Monday, August 13, 2012

I've Changed



            Two days have passed since Project has been over and it all feels surreal to me. I’m sitting in my bedroom, gazing at all the knickknacks around me and none of them have changed, but I have. I have grown not only in boldness in sharing the Gospel, but I’ve also grown in my reliance on God and knowing my identity in Him. Being on Project, I’ve been able to reflect on my walk with Christ and how I came to have a personal relationship with Him. I grew up with a legalistic view of my faith: if I do good, I am a Christian and that my works prove my identity. And as a result, my faith was by works and grace was completely foreign to me. I also grew up in a church that lacked a constant pastor, and so the fact that I had to serve every week without being constantly spiritually fed and that I had the mentality of earning the “Christian” title played a large role in hindering my understanding of what a personal relationship with God looks like. It wasn’t until I was in college, did I start to desiring to be close to God, to trust in His provisions and His great plan. I can’t really describe how it all happened, but from high school to college, God has been chipping away at the lies I believed in and revealing Himself to me. He has been humbling me and making me hungrier for His wisdom and not my own. This is a really quick summary of my testimony and I would love to share it in detail with you, if you would like to meet up with me for tea and baked goods in the future. But yeah… God has been doing so much in my heart this summer.
            The highlight of Project for me was personal growth. I had no idea God would challenge and convict me to do the things that I did, speak to the people that I spoke to, and step out completely in faith. Because I grew up with the mentality I had to prove my identity and worth, it was hard for me to swallow that God completely delights in me. I remember accidentally falling asleep during multiple pastors’ sermons and waking up with a sack of shame crushing me and I thought, “This is not what a Christian looks like. How can I call myself one? How can I be pleasing to God and others?” Of course it’s not ideal to sleep during church, but God does not call us to be shameful of our shortcomings. And through understanding His love for me and that I am perfect through Christ, I also grew to understand He wants to the best for me and that I don’t need to settle for anything less than that. I’m slowly learning how to accept grace and be joyful because of it and it feels so good. God is so good.

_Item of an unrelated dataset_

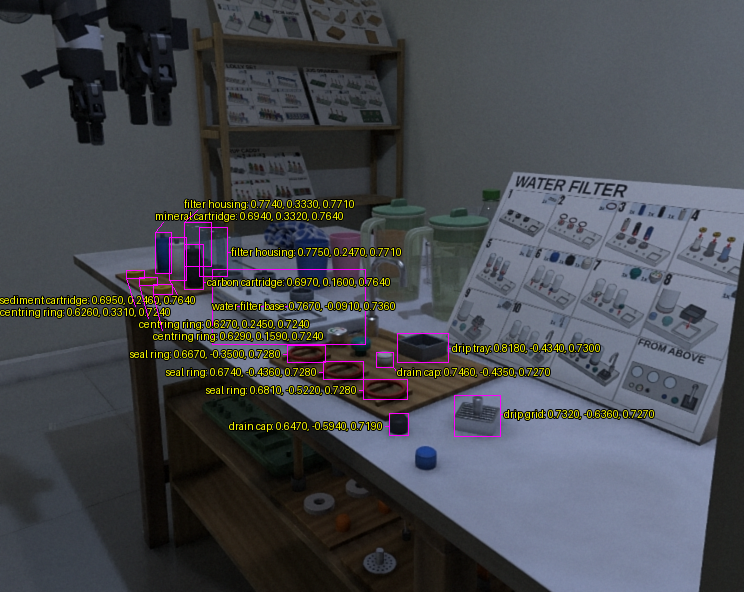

            Although I’ve grown a lot personally, I do wish I handled some things differently this summer. I wish I invested in community more. In the beginning of Project, I was dealing with some personal problems and so I withdrew from community and masked my true reason with the fact that I’m introverted. Introversion did play a role, but was not the main reason why I didn’t go out side of my room at night to hang out with other people. In the last two weeks of Project, I was more intentional than ever. Even though many conversations started with awkward, forced starters like, “Hey! I don’t know you that well. Tell me about yourself!” I felt the need and desire to get to know this awesome body of believers that God has placed me with for two months. And I’m happy to say I got to hear testimonies and build intimate relationships within the last two weeks. Also, being a native Southern Californian, I have the opportunity to still grow close to many of the students (and I’m even getting super close to Bruins. God loves them too! =P). On the last day, many people cried when we were all saying our good byes, but I remained pretty composed. I am sad to see many go, but I also realize that this community doesn’t end this summer. It will extend for a lifetime and eternity. We also have Facebook and texting to keep in touch (you wouldn’t believe how crazy our group page is going. People are posting PPD—Post Project Depression).


            I am super excited to bring what I’ve learned this summer to USC. On the second to last day, Scott and I (the only Trojans on SMSP) did a prayer walk at school and it was just thrilling to imagine how God will use us this year. We walked to places we found significant to our past year and places we desired to see God manifest Himself. The film school is my target area this year (through many closed doors, God has shown me to start a Bible study there) and I am anxious, but also super excited. God has been teaching me about His miraculous power and not to underestimate Him. Please continue to pray for me and this new bold step I’m about to take.


            To close off this entry, I would like to tell you that this summer in Santa Monica seven people have accepted Christ in their lives and as a total we have all spoken to about 1,000 people and shared the Gospel to 700+ of those people. I thought Santa Monica was a place that didn’t want God (in fact, I expected to be turned down every single time I went out sharing), but in truth it is a place filled with people who desire to be known and God desires to know them. Keep praying for Santa Monica.


1 comment:

  1. "I am sad to see many go, but I also realize that this community doesn’t end this summer. It will extend for a lifetime and eternity." True that! I can't wait for all the project reunions before the throne (and if they don't happen, it only means that God has something better in store).

    I'm glad that you got to grow in community, and I'm so excited to see your changed self worship God back at SC. Also, it's awesome to hear that God has inspired you to start a BStud in the Cin School (no pun intended with that abbrev). He will be with you every step of the way, including when you get to disciple other Trojans and send them off to Proj for next year!